Beberapa langkah menjauh dari gue, Pak Deon berbalik, "Cepat, Ayana! Mau saya tinggal kamu?!" suaranya menggelegar membuat semua orang langsung menatap gue.
Gue yang masih shock, bingung bin bego melangkah mengikuti Pak Deon meski pikiran gue melayang ke mana-mana.
Setelah sampai di kantor, Pak Dayat kembali izin untuk pergi menuju tempat service berikutnya. Hingga akhirnya yang tersisa hanya gue dan Pak Deon lagi.
Suasana canggung banget. Hari di mana pertama kali kerja berhadapan dengan bos dan juga hari di mana dia semena-mena sama privasi gue. Ingin marah tapi entah kenapa lihat Pak Deon malah menciut duluan.

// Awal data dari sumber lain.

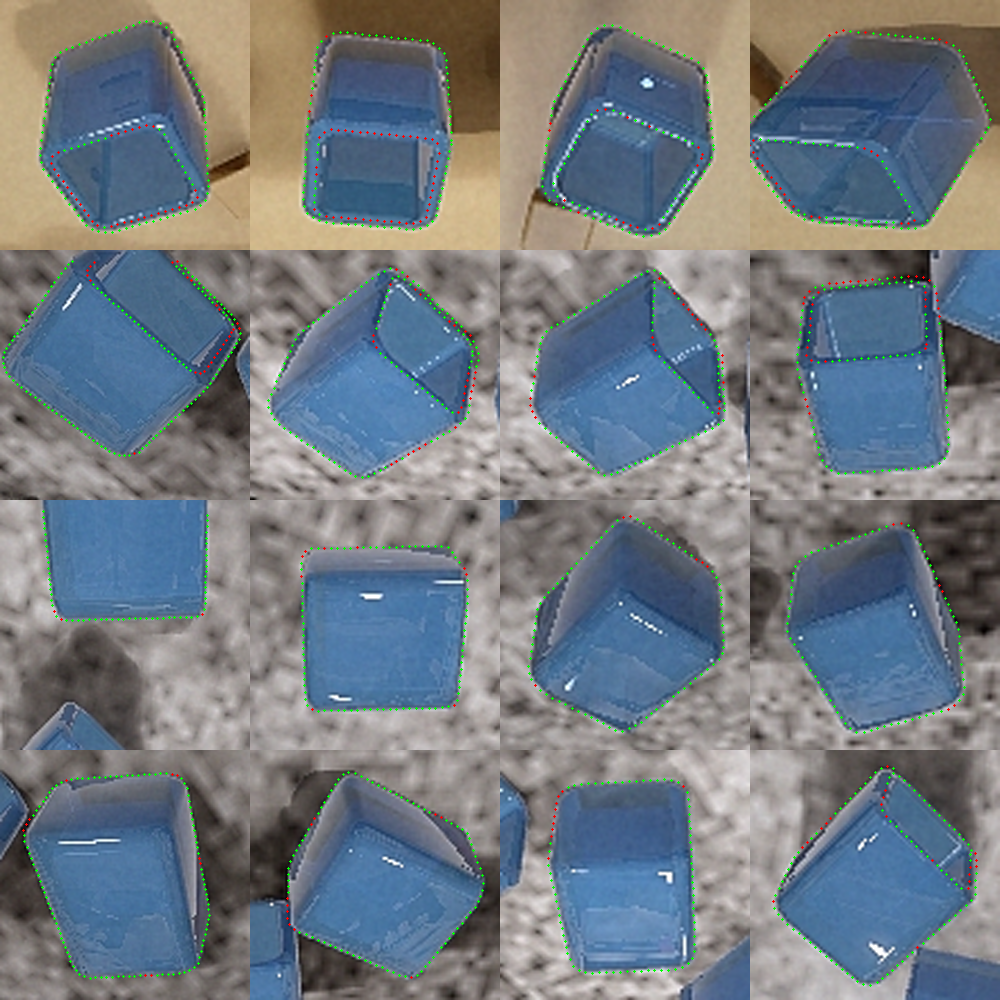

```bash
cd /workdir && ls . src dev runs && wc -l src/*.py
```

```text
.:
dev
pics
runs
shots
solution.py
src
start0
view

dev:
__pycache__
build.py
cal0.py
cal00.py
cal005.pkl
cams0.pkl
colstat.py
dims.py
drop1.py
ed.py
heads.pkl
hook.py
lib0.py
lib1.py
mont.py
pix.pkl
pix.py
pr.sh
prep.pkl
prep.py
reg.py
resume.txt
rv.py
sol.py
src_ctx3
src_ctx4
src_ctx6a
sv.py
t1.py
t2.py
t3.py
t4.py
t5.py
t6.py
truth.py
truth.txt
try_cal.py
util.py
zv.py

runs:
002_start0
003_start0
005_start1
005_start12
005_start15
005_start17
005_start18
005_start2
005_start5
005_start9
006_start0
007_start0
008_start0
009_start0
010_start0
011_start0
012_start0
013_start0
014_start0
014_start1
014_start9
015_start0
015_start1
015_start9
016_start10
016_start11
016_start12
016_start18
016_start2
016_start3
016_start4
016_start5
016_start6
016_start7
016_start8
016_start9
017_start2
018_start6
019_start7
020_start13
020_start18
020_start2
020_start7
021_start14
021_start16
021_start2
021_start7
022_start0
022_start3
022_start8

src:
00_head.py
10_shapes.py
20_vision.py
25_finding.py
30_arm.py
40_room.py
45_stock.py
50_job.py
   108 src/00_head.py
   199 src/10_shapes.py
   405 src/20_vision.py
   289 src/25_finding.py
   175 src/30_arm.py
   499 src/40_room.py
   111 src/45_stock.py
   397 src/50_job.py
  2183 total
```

Tak terasa waktu sudah menunjukan pukul lima sore, itu tandanya jam kantor sudah berakhir, tapi gue bingung karena nggak ada tanda-tanda Pak Deon mengakhiri jam kantor. Pak Dayat dan dua orang lainnya juga belum sampai kantor bahkan Pak Deon masih saja sibuk menelepon sana – sini sampai wajahnya terlihat kusut.
Kerjaan gue hari ini selesai karena nggak terlalu banyak. Paling hanya disuruh-suruh saja daritadi seperti admin yang merangkap sebagai asistennya, salah satunya gue disuruh buat kopi. Lama-lama kalau gue kesel sama dia bisa kali ya kopinya gue kasih sianida?
Aduh, jangan Ayana! Hidup lo bakalan suram cuma gara-gara satu bos yang mungkin aja nggak akan lama elo kerja sama dia. Siapa tau setelah wisuda dapat kerjaan yang lebih baik jabatannya dari ini dan terbebas dari bos dengan sifat dan sikapnya seperti Pak Deon.
Tahan, Ayana. Nggak lama kok buat kejar wisuda!
***
Tiga puluh menit sudah berlalu dari jam pulang kantor. Gue gelisah karena takut sampai rumah larut malam dan sudah tidak ada bus untuk pulang. Apalagi kawasan ini sangat sepi dan buat gue khawatir untuk pulang sendiri. Pak Deon masih aja sibuk telepon dan berkali-kali mengecek laptop. Gue bingung sendiri, nih orang di dalam tubuhnya ada baterai kali ya, jam segini masih aja semangat kerja.
Detik demi detik berlalu dan gue makin gelisah untuk pulang, apalagi gue harus mengurus skripsi biar segera selesai, dan juga perkara video call tadi, gue harus menghubungi Pak Jiemi secepatnya.
KAMU SEDANG MEMBACA
GUE VS BOSS DAN DOSEN
ChickLitIni cerita hidup gue tentang dosen dan boss gue yang sifatnya hampir sama. Sama-sama ketus, keras kepala dan nggak punya rasa kasihan. Mau lepas tapi gue butuh mereka berdua untuk kesuksesan hidup gue. Gimana dong???? (Belum ada Revisi)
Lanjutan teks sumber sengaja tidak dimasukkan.